Małysz stawia na Kubackiego?
Polak wygra Turniej Czterech Skoczni? Chętnych na triumf w TCS jest jednak sporo.
Piątek był dniem Kubackiego. Polak znowu latał tak jak latem. Skoczek z Szaflar wygrał pewnie dwie serie treningowe, a w kwalifikacjach zajął czwarte miejsce.
W jednym ze skoków treningowych odpalił prawdziwą petardę. Pofrunął na 142. metr. To wynik tylko o dwa metry gorszy od rekordu skoczni Domena Prevca.

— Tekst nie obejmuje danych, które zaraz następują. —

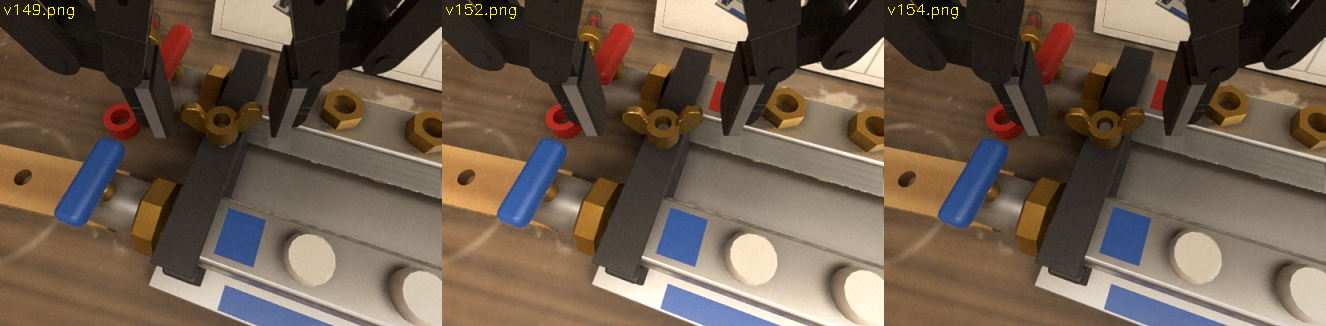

– Mam nadzieję, że Dawid się rozpędza. Latem skakał bardzo dobrze. Potem było nieco słabiej, ale teraz znowu zaczyna wchodzić na bardzo wysoki poziom. W kwalifikacjach skoczył swoje i to w bardzo trudnych warunkach, choć może nie była to taka torpeda jak w pierwszej serii treningowej – cieszył się Małysz.
Zawody w Engelbergu są od lat ostatnim sprawdzianem formy przed Turniejem Czterech Skoczni. To tutaj testuje się ostatnie poprawki w sprzęcie.
Rekomendacja graczy i ekspertów: Fortuna
– Wiele ekip zrobiło już duży postęp pod tym względem. Ciężko będzie teraz wyciągnąć coś, czego ktoś nie ma. Każda drużyna powoli dąży do ideału. Tym razem nie chodzi tu tylko o Turniej Czterech Skoczni, ale przede wszystkim o igrzyska – powiedział Małysz.
Zapytany o to, w którym miejscu – jeżeli chodzi o sprzęt – są nasi skoczkowie, odparł: – W dobrym. Wszystko idzie zgodnie z planem.